Décision n° 2024-865 DC du 7 mai 2024 - Communiqué de presse
Saisi de la loi visant à renforcer la lutte contre les dérives sectaires et à améliorer l’accompagnement des victimes, le Conseil constitutionnel valide son article incriminant la provocation à abandonner un traitement médical ou à adopter certaines pratiques présentées comme ayant une finalité thérapeutique
Par sa décision n° 2024-865 DC du 7 mai 2024, le Conseil constitutionnel s’est prononcé sur la loi visant à renforcer la lutte contre les dérives sectaires et à améliorer l’accompagnement des victimes, dont il avait été saisi par deux recours émanant, l’un, de plus de soixante députés et, l’autre, de plus de soixante sénateurs.

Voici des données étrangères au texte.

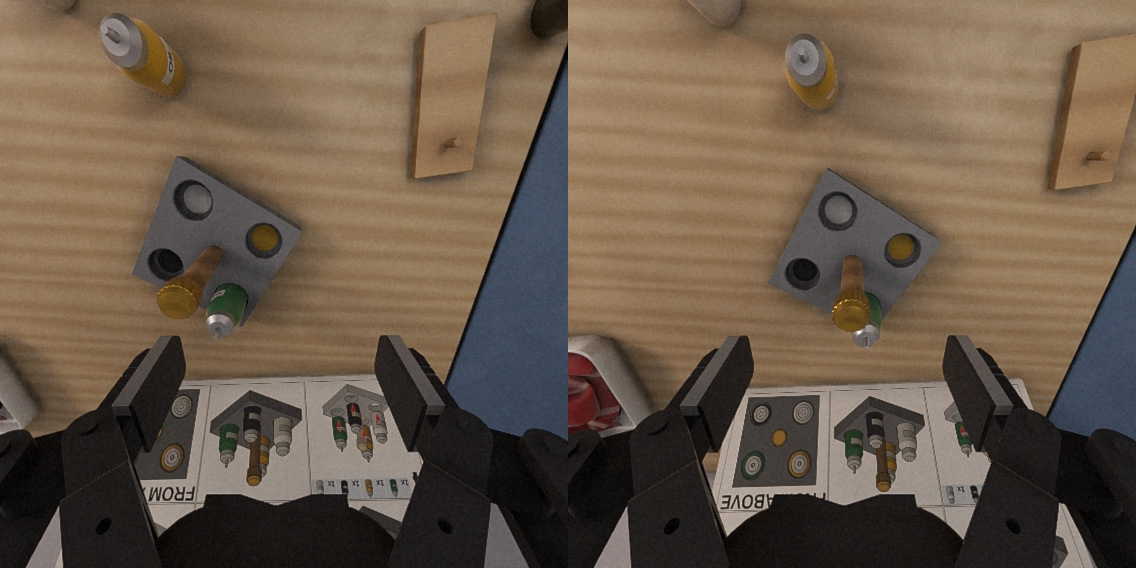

Était notamment contesté par les auteurs des recours, au regard du principe de légalité des délits et des peines et de la liberté d’expression et de communication, l’article 12 de cette loi qui réprime d’un an d’emprisonnement et de 30 000 euros d’amende la provocation à abandonner ou s’abstenir de suivre un traitement médical ainsi que la provocation à adopter des pratiques, présentées comme ayant une finalité thérapeutique ou prophylactique, exposant à un risque immédiat de mort ou de blessures graves.
* En réponse au grief tiré de la méconnaissance du principe de légalité des délits et des peines, la décision de ce jour du Conseil constitutionnel rappelle que le législateur tient de l’article 34 de la Constitution - qui prévoit que « La loi fixe les règles concernant… la détermination des crimes et délits ainsi que les peines qui leur sont applicables » - ainsi que du principe de légalité des délits et des peines - qui résulte de l’article 8 de la Déclaration des droits de l’homme et du citoyen de 1789 - l’obligation de fixer lui-même le champ d’application de la loi pénale et de définir les crimes et délits en termes suffisamment clairs et précis pour exclure l’arbitraire.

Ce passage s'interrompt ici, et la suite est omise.